14:40So it's very, it's really poignant. It's very evocative as if she's sort of haunting us in her life. I mean, her foreboding was so strong that she bought a winding sheet to wrap her own corpse in and hid it. She was so sure that she would lose her life and she did lose her life in childbirth and she gave birth to her daughter who was healthy and well, who was left with her, you know, her mother's legacy, which is these pages that she had, I think,
15:11hidden in her desk and ended up being published by a priest friend as a sort of form of, you know, maternal literature, maternal moral instruction. So it's an extraordinary story, but the idea again of Elizabeth Jocelyn feeling this much anticipated quickening of her much wanted baby only to be so struck by the sense of her immortality. I mean, it was almost sort of too much to write about, but the fact that she left this document of something
15:42that was at once so intimate but at the same time so demonstrative of maternal authority in the early modern period was just extraordinary to me. Her certainty is so shocking and extraordinary and we also don't have that much writing from mothers, do we? It wasn't common for mothers or women in that field to write about their experiences. That's so true.
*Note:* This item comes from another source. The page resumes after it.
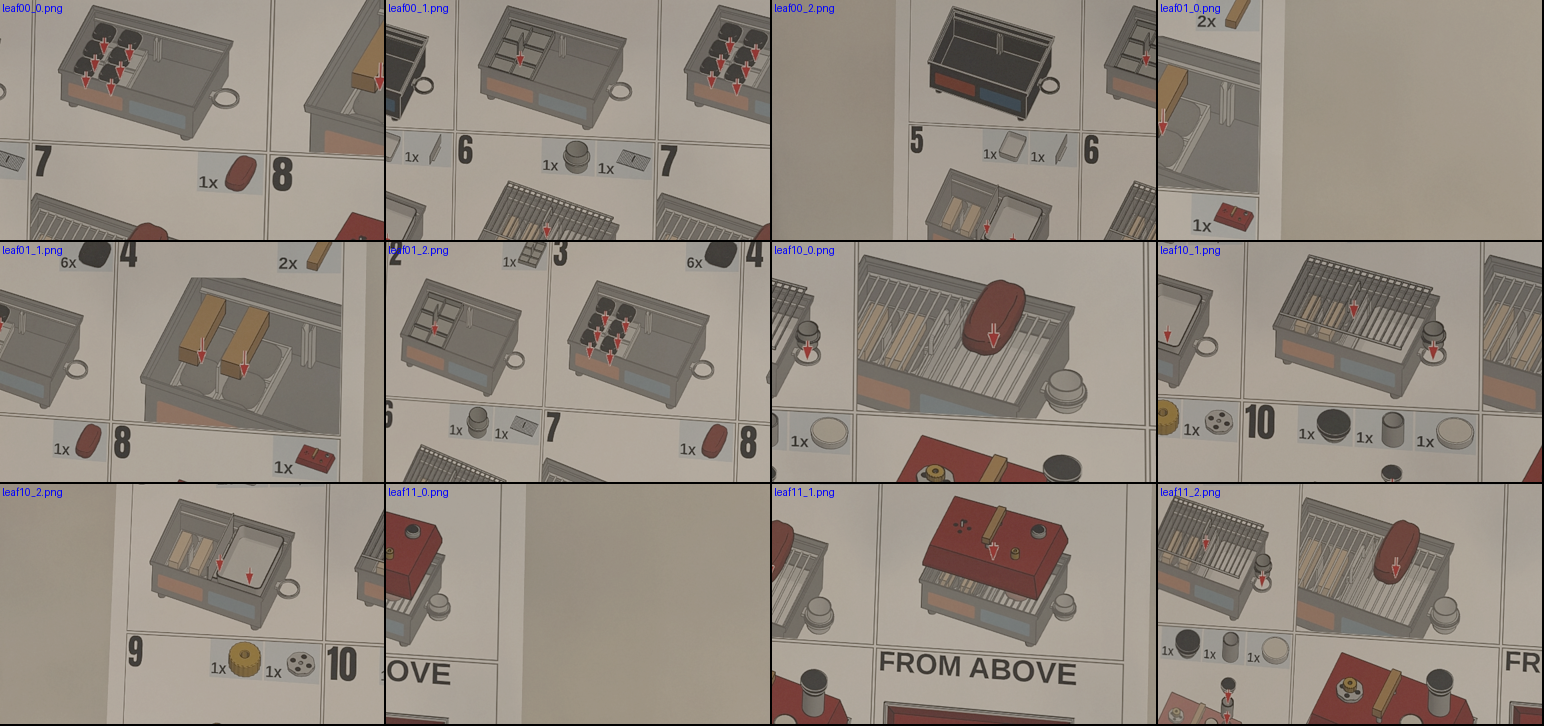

One of the questions that I'm asked when I've talked
16:12about this book is okay, so motherhood wasn't deemed a sort of major topic of traditional history telling and women, the ones doing the mothering, were so often denied the privilege of literacy and learning and if they were, it's not their writings that have been preserved and that have survived today. So we have Elizabeth's writings by luck really. She hid her legacy in her desk. She didn't intend it to be made public.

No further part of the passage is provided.